De Posson's cousin Nelly Burke adds, "He was traveling in the highest social circles in Montreal. He threw himself right in. He was very European, very charming, kissing hands, clicking his heels, a real sort of ladies' man."

De Kwiatkowski shared a small apartment in the right part of town with two other Continental bachelors in their 20s, Emilio Gioia, now a New York realestate developer, and Gioia's cousin Count Roberto Corinaldi. He was already impressing party guests with his sensational war stories. "One day I got a new car," Emilio Gioia says. "And he arrived home, walking slowly from his Pratt & Whitney job. He said, 'What a great car.' I said, 'I know you have a dinner date tonight, but please don't take my car and tell your friends it's yours.' By dinnertime, he had convinced me to loan it to him—that's how good a salesman he was even then. And the next day I was in my car, and his girlfriend asked me, 'What are you doing in Ricky's car?'

"When I met him, everybody called him Ricky," Gioia explains. "Then he insisted on Henry. Then it became Henryk. Then it became Henryk with a capital 'De.' And then with a small 'de'—for aristocracy."

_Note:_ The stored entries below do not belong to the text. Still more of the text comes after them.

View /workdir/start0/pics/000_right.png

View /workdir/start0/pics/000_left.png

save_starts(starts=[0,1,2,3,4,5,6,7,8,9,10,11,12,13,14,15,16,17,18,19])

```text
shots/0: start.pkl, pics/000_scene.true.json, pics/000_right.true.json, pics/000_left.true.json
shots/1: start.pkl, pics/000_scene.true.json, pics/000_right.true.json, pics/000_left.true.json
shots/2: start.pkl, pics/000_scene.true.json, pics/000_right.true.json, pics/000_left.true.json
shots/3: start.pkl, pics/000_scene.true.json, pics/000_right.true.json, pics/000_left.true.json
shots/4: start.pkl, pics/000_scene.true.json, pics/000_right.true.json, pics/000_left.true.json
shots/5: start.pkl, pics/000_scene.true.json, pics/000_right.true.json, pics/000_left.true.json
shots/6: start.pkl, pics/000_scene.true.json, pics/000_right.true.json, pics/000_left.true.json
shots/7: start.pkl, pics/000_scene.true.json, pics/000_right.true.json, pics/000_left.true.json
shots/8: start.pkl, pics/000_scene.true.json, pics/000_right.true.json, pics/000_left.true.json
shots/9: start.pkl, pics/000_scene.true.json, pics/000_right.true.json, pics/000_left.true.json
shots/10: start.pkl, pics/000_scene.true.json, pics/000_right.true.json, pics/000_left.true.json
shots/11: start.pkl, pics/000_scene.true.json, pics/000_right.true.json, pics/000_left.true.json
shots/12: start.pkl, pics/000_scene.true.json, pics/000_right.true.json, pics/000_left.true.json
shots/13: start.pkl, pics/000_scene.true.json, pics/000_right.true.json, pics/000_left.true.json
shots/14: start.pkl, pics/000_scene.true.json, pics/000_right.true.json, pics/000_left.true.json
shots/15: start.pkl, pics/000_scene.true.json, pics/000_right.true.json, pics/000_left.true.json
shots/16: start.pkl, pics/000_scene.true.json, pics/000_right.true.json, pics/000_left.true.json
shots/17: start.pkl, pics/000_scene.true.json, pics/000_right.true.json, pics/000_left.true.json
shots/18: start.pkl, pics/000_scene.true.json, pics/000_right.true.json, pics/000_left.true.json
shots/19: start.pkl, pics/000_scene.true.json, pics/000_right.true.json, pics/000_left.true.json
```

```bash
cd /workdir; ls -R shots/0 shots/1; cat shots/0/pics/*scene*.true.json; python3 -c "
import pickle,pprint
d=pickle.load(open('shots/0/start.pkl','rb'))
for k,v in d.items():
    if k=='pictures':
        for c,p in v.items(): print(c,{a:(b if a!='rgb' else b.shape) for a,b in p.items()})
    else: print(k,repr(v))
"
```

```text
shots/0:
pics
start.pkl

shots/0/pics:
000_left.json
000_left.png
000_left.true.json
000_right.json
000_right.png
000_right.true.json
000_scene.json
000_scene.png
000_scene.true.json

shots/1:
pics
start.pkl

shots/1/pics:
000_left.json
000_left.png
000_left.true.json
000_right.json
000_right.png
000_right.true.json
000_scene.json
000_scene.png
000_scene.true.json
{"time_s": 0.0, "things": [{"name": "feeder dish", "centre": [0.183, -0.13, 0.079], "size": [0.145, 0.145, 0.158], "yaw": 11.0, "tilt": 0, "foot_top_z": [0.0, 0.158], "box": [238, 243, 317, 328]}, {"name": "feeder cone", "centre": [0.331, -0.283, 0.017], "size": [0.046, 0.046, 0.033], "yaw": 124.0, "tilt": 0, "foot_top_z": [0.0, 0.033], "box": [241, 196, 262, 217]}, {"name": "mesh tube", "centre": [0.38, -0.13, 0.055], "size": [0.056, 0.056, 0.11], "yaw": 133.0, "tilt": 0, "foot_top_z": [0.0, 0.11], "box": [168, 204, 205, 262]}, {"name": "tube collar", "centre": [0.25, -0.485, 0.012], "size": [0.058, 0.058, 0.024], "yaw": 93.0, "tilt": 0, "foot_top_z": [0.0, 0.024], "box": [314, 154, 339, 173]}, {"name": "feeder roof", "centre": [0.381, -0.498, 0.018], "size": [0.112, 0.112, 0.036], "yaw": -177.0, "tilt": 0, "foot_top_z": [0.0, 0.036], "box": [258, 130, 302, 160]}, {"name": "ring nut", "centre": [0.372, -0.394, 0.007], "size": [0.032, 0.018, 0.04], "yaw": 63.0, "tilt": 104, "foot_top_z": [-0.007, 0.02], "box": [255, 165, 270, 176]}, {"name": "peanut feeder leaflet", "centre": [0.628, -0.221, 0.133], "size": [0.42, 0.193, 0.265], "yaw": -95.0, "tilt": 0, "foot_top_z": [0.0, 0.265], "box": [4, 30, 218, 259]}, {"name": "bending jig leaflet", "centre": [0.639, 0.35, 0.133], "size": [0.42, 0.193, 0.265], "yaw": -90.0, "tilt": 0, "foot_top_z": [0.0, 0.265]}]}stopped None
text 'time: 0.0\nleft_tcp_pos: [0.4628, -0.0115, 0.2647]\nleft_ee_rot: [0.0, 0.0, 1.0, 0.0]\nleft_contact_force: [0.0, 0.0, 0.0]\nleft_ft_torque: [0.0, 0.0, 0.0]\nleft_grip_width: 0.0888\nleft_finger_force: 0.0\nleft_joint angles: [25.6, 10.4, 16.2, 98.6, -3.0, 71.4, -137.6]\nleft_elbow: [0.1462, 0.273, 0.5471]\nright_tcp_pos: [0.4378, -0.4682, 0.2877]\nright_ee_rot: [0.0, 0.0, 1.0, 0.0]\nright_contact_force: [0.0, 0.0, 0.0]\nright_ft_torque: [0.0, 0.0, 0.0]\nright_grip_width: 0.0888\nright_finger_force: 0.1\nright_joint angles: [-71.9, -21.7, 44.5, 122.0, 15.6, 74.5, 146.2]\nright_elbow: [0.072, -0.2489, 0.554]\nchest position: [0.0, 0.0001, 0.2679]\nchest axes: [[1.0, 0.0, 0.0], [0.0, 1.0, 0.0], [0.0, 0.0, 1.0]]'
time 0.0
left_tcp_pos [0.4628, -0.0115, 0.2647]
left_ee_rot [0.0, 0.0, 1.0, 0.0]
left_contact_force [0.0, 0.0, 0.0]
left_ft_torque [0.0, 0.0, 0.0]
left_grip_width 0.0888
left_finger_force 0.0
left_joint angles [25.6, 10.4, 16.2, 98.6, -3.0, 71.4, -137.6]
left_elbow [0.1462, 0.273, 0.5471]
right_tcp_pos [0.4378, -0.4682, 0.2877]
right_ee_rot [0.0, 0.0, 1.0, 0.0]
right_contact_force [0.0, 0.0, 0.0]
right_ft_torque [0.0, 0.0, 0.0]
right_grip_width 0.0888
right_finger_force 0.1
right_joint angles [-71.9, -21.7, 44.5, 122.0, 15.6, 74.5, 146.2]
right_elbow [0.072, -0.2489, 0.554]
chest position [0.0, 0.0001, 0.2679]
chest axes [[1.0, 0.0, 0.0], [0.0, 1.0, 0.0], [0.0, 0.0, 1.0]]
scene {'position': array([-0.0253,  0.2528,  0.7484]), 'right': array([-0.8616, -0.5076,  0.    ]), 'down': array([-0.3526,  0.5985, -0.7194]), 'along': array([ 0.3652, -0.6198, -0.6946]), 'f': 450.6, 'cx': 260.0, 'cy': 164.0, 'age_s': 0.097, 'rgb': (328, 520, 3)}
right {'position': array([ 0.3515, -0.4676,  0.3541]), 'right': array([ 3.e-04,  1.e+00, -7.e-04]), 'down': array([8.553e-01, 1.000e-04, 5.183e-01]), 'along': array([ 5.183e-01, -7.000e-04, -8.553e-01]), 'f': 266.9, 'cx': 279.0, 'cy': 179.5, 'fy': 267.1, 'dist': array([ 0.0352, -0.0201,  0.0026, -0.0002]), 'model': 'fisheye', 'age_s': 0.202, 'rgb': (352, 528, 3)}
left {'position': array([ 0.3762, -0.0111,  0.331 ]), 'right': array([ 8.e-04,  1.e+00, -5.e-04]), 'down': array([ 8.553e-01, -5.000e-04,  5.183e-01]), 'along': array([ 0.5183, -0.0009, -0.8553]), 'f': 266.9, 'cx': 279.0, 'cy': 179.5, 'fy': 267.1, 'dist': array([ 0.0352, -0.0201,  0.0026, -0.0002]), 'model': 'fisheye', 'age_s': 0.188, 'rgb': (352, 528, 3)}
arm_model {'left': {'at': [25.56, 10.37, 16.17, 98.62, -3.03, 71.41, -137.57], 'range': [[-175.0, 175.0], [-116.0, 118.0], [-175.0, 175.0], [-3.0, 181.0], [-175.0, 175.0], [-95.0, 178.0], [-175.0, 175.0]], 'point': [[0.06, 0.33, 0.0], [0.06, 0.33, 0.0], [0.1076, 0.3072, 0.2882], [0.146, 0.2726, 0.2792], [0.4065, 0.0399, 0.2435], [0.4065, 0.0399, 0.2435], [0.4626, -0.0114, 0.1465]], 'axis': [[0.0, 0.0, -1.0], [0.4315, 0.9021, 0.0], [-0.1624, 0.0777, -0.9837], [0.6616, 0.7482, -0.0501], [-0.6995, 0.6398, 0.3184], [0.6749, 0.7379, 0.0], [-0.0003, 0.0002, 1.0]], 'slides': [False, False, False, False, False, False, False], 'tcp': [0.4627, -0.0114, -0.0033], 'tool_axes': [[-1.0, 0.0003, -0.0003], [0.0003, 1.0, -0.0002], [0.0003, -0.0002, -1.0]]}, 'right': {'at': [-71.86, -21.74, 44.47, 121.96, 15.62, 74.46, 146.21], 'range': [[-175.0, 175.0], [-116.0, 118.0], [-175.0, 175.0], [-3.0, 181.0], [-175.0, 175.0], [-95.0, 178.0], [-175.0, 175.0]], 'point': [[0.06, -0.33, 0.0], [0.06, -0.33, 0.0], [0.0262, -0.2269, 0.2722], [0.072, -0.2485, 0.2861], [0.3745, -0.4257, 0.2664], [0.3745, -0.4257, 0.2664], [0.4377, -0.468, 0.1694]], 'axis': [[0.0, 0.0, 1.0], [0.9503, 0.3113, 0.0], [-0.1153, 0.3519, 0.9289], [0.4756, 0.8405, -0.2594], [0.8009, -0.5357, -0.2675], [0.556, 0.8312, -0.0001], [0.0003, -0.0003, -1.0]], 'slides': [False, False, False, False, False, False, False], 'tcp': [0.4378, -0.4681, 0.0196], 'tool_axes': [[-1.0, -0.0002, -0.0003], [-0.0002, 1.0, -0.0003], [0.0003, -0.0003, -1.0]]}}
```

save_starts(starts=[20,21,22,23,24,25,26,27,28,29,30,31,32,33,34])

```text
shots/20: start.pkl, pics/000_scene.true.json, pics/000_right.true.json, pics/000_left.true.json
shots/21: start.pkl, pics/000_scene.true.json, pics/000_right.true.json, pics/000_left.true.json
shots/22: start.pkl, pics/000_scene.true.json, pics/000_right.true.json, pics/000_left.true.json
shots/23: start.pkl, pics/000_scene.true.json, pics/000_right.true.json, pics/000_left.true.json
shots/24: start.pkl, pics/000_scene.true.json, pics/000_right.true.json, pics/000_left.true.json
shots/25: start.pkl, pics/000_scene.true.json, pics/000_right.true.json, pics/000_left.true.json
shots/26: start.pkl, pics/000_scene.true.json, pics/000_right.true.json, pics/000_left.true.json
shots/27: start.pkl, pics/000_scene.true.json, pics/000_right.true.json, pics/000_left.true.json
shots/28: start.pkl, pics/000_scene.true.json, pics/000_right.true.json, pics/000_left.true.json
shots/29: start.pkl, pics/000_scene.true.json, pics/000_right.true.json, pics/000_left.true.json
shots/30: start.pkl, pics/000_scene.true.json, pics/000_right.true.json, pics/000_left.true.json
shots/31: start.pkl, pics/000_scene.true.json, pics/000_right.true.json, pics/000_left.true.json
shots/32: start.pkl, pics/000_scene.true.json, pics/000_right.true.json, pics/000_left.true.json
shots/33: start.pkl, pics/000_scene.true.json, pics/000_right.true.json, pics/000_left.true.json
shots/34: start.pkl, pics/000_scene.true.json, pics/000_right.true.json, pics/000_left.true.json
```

His career took off even faster than his name. In 1957 he was promoted to the Hartford, Connecticut, headquarters of United Aircraft, the parent company of Pratt & Whitney. Three years later, he was based in Paris and making $80,000 a year as head of European sales for United Aircraft. In 1962 he started his own company, Kwiatkowski Aircraft, Inc., with $3,000 in capital, a secretary, and an office at 30 Rockefeller Center. He later created a subsidiary, Intercontinental Aircraft, in Nassau, the Bahamas, but the two offices between them have never had more than 26 employees on the payroll. Over the years, Henryk de Kwiatkowski says, he has brokered more than $2 billion in sales, earning himself well over $100 million in commissions alone.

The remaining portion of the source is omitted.